Sometimes I think that I have done them a disservice in that I was not very open about how my progressive hearing loss affected my life. I did not let them see the pain, the isolation, the depression, the eating disorders, and the suicidal thoughts. I survived all of that, and am a better person for it. Perhaps if I had been more transparent, they would rejoice with me in what I am hearing with the cochlear implant. Instead they continually forget what my implant is even called and refer to it as “that thing”. If they had seen how I was “then”, perhaps they would see how independent I have become and embrace assistive listening devices, and hearing assistance dogs.
The people in my life who “get it”, are my immediate family as my hearing loss has affected them as well. Knowing that one day my “empty nest” will have a dog to alert me to our alarm, the phone and the door when Terry is out of town gives them stability and relief. “Mom” is going to be ok.
Other people who “get it”, are people who also have hearing loss or someone in their family does. They “get it”, because they live it. They understand. I receive not only emotional support, but even spiritual encouragement from so many of them. They know what hearing loss can do, and they also know how strong it can make you with supportive people around you.
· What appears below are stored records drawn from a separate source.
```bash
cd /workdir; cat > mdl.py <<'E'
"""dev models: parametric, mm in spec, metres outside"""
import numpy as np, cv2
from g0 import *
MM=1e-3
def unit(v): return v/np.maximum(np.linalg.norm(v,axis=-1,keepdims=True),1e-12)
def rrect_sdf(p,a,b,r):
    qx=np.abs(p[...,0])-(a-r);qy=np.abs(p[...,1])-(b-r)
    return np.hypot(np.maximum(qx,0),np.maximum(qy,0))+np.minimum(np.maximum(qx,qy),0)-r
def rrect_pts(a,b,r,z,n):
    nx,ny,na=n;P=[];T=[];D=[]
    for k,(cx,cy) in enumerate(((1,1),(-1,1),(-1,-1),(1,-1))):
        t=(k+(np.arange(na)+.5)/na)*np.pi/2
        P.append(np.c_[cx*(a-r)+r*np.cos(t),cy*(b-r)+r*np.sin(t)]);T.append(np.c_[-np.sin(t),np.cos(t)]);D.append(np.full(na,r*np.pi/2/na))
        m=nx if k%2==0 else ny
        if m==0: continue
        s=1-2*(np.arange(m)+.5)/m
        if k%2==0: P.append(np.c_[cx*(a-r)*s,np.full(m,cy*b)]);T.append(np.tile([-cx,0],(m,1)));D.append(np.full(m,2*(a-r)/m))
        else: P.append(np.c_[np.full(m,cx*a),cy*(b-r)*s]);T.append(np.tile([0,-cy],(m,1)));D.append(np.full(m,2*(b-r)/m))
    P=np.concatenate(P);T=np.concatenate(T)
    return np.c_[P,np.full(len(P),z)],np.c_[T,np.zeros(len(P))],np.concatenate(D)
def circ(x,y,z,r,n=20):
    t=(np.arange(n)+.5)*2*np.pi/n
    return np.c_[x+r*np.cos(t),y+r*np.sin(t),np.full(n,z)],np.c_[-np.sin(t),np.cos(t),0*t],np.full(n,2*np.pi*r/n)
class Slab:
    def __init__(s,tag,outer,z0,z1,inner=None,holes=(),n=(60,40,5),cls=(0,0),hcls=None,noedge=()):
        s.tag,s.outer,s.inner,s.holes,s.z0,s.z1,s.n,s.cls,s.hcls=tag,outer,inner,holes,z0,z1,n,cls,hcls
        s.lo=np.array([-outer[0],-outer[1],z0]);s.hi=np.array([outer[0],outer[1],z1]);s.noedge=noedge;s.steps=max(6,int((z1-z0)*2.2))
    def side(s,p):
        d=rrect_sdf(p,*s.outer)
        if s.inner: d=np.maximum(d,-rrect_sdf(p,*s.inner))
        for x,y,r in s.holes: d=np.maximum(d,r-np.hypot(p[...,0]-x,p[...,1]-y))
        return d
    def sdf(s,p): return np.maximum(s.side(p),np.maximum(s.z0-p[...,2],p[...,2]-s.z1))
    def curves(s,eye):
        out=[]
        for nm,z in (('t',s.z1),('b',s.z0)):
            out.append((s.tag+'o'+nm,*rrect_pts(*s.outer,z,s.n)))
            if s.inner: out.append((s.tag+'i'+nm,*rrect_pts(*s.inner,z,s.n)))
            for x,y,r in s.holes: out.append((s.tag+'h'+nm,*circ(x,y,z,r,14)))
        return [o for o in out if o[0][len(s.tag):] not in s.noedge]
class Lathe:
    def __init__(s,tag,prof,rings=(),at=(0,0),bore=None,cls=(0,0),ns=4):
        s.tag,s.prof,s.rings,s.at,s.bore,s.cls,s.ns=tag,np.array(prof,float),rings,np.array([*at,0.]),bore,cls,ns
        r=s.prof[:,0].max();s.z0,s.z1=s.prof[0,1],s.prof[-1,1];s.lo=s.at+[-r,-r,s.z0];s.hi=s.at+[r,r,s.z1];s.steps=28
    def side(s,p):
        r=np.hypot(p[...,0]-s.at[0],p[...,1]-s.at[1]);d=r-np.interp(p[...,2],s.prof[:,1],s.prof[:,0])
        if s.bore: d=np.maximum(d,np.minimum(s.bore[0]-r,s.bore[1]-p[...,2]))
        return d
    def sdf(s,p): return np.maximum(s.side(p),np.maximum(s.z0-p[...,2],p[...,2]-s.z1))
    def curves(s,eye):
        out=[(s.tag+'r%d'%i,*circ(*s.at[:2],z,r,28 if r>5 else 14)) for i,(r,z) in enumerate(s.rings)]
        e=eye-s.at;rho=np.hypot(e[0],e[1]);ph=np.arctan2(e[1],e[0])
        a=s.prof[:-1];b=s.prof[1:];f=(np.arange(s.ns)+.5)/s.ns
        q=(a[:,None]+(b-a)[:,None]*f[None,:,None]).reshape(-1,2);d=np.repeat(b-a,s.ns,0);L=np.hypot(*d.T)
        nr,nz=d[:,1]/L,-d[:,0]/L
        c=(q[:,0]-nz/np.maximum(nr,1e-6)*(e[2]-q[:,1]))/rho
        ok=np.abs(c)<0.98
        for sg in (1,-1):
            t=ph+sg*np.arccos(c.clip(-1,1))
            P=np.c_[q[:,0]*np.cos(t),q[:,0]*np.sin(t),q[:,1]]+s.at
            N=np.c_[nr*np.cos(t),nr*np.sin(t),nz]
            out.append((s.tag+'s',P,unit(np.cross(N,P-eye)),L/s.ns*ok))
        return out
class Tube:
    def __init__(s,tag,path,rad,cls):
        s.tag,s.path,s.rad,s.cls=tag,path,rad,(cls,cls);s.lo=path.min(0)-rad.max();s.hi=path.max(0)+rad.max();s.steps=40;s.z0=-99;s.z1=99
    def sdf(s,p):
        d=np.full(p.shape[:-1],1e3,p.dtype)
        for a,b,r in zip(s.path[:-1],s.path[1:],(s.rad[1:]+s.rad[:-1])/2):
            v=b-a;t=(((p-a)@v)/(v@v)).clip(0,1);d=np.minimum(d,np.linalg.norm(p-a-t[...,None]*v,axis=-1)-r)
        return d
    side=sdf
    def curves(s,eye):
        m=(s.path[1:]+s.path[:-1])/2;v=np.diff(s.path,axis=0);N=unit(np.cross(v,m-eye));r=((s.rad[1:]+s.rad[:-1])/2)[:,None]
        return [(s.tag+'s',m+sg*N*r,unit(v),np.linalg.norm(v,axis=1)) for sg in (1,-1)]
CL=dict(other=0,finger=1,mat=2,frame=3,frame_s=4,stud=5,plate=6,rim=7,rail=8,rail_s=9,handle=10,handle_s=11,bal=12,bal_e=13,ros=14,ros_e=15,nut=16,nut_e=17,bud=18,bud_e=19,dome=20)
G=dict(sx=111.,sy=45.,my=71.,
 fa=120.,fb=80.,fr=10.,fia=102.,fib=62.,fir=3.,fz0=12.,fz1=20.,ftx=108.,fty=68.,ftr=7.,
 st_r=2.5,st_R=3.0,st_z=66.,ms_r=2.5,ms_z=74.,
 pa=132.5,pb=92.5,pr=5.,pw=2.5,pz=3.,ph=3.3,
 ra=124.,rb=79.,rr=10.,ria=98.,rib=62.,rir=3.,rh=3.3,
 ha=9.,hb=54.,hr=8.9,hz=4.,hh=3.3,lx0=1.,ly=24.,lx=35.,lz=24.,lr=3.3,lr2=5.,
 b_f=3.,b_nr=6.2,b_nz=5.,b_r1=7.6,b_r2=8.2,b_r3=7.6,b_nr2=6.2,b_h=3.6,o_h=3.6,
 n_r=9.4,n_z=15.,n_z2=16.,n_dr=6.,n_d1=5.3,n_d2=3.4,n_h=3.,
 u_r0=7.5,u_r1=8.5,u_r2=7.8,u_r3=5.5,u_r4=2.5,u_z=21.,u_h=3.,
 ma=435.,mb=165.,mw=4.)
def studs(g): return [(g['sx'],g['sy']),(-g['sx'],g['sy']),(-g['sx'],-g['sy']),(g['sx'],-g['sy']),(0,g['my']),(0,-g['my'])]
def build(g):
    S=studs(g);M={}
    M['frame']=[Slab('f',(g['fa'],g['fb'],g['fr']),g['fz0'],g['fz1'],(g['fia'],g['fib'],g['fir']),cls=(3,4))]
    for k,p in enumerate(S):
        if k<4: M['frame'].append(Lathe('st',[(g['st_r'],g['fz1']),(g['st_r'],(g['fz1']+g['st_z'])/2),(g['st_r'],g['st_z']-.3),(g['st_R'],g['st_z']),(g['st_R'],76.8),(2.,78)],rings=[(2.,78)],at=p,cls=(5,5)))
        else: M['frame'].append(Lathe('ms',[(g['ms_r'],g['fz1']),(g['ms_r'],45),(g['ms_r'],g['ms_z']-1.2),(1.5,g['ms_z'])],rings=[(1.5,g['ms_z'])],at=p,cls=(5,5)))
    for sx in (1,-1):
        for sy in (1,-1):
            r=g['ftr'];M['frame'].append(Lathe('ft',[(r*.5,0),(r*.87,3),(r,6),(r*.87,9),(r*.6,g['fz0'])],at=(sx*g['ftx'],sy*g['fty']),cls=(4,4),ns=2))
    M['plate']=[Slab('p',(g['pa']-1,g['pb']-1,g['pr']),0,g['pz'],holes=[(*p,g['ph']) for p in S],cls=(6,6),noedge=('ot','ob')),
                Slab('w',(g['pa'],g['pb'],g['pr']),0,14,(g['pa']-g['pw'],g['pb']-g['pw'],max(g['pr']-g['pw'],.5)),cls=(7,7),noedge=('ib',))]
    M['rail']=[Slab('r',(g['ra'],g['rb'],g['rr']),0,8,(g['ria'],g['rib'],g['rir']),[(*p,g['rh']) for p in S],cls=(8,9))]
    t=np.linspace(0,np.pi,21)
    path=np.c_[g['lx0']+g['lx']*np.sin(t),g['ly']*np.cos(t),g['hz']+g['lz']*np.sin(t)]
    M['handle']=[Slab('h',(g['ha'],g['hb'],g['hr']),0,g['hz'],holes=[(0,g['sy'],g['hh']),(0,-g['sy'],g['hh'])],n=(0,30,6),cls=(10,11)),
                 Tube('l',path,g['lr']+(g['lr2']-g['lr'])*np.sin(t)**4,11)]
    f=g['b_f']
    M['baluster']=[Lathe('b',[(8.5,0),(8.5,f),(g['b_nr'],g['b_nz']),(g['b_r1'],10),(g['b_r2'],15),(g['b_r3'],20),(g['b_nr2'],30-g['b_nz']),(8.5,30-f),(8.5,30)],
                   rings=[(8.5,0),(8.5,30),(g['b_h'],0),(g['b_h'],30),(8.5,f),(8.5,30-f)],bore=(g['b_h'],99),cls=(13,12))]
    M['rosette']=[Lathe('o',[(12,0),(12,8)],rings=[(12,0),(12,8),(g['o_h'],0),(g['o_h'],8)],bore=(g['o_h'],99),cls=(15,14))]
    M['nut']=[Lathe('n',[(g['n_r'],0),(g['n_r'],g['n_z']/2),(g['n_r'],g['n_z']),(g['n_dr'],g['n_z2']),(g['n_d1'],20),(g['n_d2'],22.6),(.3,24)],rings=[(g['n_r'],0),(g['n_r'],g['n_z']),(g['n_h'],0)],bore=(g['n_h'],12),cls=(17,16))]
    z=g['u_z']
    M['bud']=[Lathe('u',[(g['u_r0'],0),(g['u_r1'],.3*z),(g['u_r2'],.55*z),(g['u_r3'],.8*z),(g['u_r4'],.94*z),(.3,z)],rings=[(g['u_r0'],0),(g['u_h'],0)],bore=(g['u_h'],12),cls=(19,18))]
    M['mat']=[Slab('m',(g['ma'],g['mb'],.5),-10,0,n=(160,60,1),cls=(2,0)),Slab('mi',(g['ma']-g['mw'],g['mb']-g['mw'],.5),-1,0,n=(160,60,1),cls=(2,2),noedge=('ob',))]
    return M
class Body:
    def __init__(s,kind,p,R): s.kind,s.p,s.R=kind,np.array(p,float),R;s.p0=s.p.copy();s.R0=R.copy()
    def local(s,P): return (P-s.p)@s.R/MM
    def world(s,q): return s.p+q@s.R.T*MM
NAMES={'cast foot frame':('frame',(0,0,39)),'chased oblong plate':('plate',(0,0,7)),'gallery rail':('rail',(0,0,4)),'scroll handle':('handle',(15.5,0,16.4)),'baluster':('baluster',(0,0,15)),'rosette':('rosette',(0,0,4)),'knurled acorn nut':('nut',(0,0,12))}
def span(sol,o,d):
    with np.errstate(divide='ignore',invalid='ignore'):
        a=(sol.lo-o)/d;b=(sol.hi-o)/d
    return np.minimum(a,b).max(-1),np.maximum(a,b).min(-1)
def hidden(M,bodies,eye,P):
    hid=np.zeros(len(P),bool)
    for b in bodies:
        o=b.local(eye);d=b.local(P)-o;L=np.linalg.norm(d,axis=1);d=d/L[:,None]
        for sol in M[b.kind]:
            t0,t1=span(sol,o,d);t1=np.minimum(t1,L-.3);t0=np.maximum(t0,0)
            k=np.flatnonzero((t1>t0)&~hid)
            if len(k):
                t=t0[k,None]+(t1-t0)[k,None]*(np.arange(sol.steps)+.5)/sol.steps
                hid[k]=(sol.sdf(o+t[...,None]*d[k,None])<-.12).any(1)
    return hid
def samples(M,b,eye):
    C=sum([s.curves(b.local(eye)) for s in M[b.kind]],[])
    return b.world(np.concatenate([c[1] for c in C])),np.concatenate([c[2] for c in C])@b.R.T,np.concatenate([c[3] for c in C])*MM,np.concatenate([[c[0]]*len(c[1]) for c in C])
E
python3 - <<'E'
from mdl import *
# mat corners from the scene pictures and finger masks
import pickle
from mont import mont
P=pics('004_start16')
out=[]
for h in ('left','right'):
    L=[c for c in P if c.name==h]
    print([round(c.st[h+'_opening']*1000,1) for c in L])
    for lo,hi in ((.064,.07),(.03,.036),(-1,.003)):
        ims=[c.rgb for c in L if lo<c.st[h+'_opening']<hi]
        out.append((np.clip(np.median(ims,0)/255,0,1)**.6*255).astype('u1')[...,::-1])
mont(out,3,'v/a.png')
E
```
I do have one person in my life; a dear friend named Sandy. I am her only link to hearing loss. Everything she has learned about hearing loss has really been from my family and I. She was my “cheerleader” all through the research I did for the cochlear implant, and she has been supportive of every assistive listening device I have purchased in order to teach better. She also knew nothing about hearing assistance dogs, and yet greatly supports the fact that I will have my partner with me next school year… in her school. Because I know so many people who “don’t get it”… even some very close to me, I don’t really understand why Sandy “does”. However, I am grateful for it!
I think the internet is a fantastic thing. I have “found” people just like me all over the country… even the world. I have access to wonderful yahoo groups like bhnews, and Hearing Dog Teams, many HLAA chapter/state groups, and message boards like myhearingloss.org. I receive digests via email from superb newsletters like HOH-LD News (Hard-of-hearing/Late deafened) and some Google groups related to hearing loss. As members voice their concerns, and questions, other members rally and respond. I believe it has revolutionized the hearing loss community. For you see, we understand this invisible disability… and realize its ok to make it visible. Through education, advocacy, and support we shed some light on a disability that was once in the dark. I appreciate my association with people who “get it”.
I’ll always have people in my life who “don’t get it”. I can try to educate them and respond to them in a positive way. I can do this because of the support I have from people who do “get it”. However, those people who do not no longer have any influence or power over who I am or who I will be.
©2007 Hearing Loss Diary
5 thoughts on “People Who Get It”
This is beautiful. This best describes were I am in my hearing journey. Would it be okay for me to post this blog on my site? I would love to share this with the people I know, the ones that I’m sharing my experiences with, who are trying “to get it”. I think it would truly be helpful.
Please feel free Amy. If my blog can help others … super! I use every resource I have to best explain my own life… including the blogs of others who have a hearing loss.
Your blog is both beautiful and a miraculous lifeline. Thank you for having the courage to write about your experience with such honesty.
I “get it” about invisible disabilities, and the effect that an “invisible disability” can have on every part of a person’s life, and the lives of the people in their lives. You and your blog make a difference (for the better) in my life everyday.
From my heart to yours, Thank You.
I’ve coined a new sign for all of my friends who have a cochlear implant (CI); It’s like the sign for deaf power; however it’s CI (sign) + power! I want to get it because you matter to me. I love reading your blog and I get it! CI Power Now! Smile
I’ll have to have you show me to make sure I’m doing it right! Smile!